Leur contre-indication ou leur intolérance indique la desmopressine (Minirin). En cas de troubles de vidange, l'origine du trouble doit être précisée: on traite l'insuffisance du détrusor par les cholinergiques(Urécholine, Pros-tigmine), l'hyperactivité du sphincter lisse par les alpha-bloquants (Xatral), l'hyperactivité du sphincter strié par le baclofène ou le dantrolène. Il est aussi possible d'utiliser l'autosondage intermittent qui évite la distension vésicale.

d) Les autres mesures

* L'asthénie, l'épilepsie, la dépression et la constipation relève des thérapeutiques propres.

* La kinésithérapie tient une place importante dans le maintien de la fonction motrice et dans la prévention des complications de l'immobilisation prolongée.

* L'amélioration de la conduction nerveuse fait appel aux bains froids réguliers, mais aussi à l'aminopyrine.

* Les vaccinations doivent tenir compte du traitement immunosuppresseur.

* La grossesse ne modifie pas le cours de la maladie. On remarque une diminution du nombre des poussées lors de la grossesse et leur augmentation au décours de l'accouchement.

4) Résultats

Les principales études ont démontré que les glucocorticoides présentent un bénéfice à court terme sur les signes fonctionnels en phase de poussée de sclérose en plaques.

L'azathioprine a une certaine efficacité sur les poussées avec une bonne tolérance habituelle, mais les résultats peuvent demanderplusieurs mois pour se manifester. Elle est inefficace dans les formes progressives. Il n'y a pas de risque cancérigène démontré.

Les résultats des bolus d'Endoxan et de la TBI sont généralement décevants pour une toxicité importante.

L'interféron beta (IFNb) a un effet préventif sur les poussées et sur l'accumulation des lésions dans les formes rémittentes mais pas sur les séquelles. La tolérance du produit est acceptable.

5) Surveillance

La surveillance du traitement par azathioprine oblige à une numération formule plaquette, à un bilan hépatique mensuels. L'hypoplasie médullaire impose un arrêt du traitement qui pourra être repris à posologie plus faible.

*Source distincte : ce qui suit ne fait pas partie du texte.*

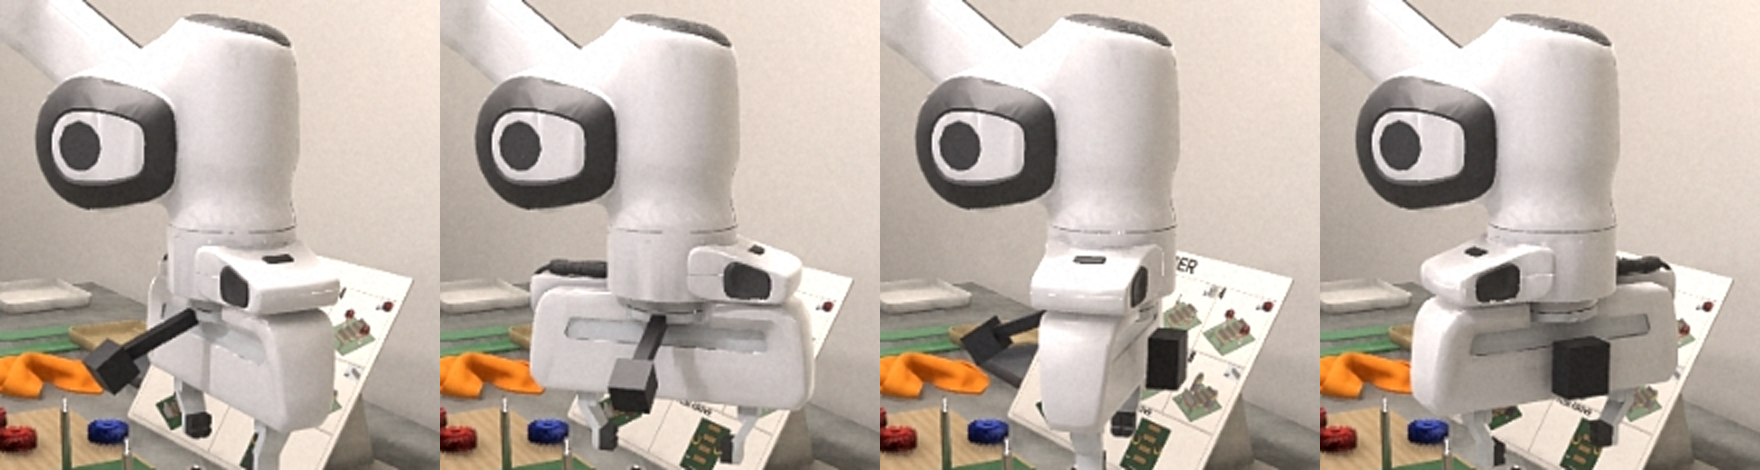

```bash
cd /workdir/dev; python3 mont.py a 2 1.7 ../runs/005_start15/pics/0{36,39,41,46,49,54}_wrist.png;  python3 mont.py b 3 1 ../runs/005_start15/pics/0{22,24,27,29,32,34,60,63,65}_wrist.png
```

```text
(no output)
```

La surveillance d'un traitement d'attaque par Endoxan/TBI doit se faire à l'hôpital.

 

CONCLUSION:

La sclérose en plaque est une pathologie chronique aux multiples facettes étiologiques et symptomatiques.

Son diagnostic est actuellement simplifié par les techniques modernes que sont l'Imagerie par résonance magnétique et les potentiels évoqués.

La prise en charge de la sclérose en plaque est de longue durée: si la corticothérapie est indiscutable dans les poussées aiguës, il en est autrement du traitement de fond qui fait encore l'objet de controverse.

Mais l'idée principale est que la sclérose en plaque n'est plus une maladie incurable.